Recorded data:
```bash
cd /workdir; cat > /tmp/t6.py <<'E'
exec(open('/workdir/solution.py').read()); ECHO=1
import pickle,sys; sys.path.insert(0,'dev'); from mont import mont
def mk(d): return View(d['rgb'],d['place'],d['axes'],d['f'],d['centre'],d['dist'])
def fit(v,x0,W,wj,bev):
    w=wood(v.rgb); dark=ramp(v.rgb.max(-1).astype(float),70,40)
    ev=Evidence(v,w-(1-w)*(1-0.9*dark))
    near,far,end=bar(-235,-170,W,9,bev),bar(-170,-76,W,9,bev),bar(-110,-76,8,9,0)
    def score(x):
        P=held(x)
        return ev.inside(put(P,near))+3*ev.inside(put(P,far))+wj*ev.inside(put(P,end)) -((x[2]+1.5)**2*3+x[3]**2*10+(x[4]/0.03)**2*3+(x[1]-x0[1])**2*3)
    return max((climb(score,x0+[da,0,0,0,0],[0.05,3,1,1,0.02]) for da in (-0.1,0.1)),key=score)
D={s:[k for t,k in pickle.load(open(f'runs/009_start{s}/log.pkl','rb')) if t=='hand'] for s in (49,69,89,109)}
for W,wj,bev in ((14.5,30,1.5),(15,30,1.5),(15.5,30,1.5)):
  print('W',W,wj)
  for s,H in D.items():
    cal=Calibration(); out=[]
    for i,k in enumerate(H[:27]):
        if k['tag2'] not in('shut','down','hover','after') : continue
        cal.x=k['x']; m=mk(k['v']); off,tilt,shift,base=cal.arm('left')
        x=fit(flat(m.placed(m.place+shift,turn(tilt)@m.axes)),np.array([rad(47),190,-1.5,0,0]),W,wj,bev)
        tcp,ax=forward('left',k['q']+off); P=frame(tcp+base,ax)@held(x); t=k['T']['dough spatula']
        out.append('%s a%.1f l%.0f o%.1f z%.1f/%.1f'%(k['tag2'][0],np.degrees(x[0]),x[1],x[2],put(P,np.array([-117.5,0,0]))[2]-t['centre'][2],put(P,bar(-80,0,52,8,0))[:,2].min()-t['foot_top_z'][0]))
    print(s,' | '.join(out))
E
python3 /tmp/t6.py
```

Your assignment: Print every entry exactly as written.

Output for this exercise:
```bash
cd /workdir; cat > /tmp/t6.py <<'E'
exec(open('/workdir/solution.py').read()); ECHO=1
import pickle,sys; sys.path.insert(0,'dev'); from mont import mont
def mk(d): return View(d['rgb'],d['place'],d['axes'],d['f'],d['centre'],d['dist'])
def fit(v,x0,W,wj,bev):
    w=wood(v.rgb); dark=ramp(v.rgb.max(-1).astype(float),70,40)
    ev=Evidence(v,w-(1-w)*(1-0.9*dark))
    near,far,end=bar(-235,-170,W,9,bev),bar(-170,-76,W,9,bev),bar(-110,-76,8,9,0)
    def score(x):
        P=held(x)
        return ev.inside(put(P,near))+3*ev.inside(put(P,far))+wj*ev.inside(put(P,end)) -((x[2]+1.5)**2*3+x[3]**2*10+(x[4]/0.03)**2*3+(x[1]-x0[1])**2*3)
    return max((climb(score,x0+[da,0,0,0,0],[0.05,3,1,1,0.02]) for da in (-0.1,0.1)),key=score)
D={s:[k for t,k in pickle.load(open(f'runs/009_start{s}/log.pkl','rb')) if t=='hand'] for s in (49,69,89,109)}
for W,wj,bev in ((14.5,30,1.5),(15,30,1.5),(15.5,30,1.5)):
  print('W',W,wj)
  for s,H in D.items():
    cal=Calibration(); out=[]
    for i,k in enumerate(H[:27]):
        if k['tag2'] not in('shut','down','hover','after') : continue
        cal.x=k['x']; m=mk(k['v']); off,tilt,shift,base=cal.arm('left')
        x=fit(flat(m.placed(m.place+shift,turn(tilt)@m.axes)),np.array([rad(47),190,-1.5,0,0]),W,wj,bev)
        tcp,ax=forward('left',k['q']+off); P=frame(tcp+base,ax)@held(x); t=k['T']['dough spatula']
        out.append('%s a%.1f l%.0f o%.1f z%.1f/%.1f'%(k['tag2'][0],np.degrees(x[0]),x[1],x[2],put(P,np.array([-117.5,0,0]))[2]-t['centre'][2],put(P,bar(-80,0,52,8,0))[:,2].min()-t['foot_top_z'][0]))
    print(s,' | '.join(out))
E
python3 /tmp/t6.py
```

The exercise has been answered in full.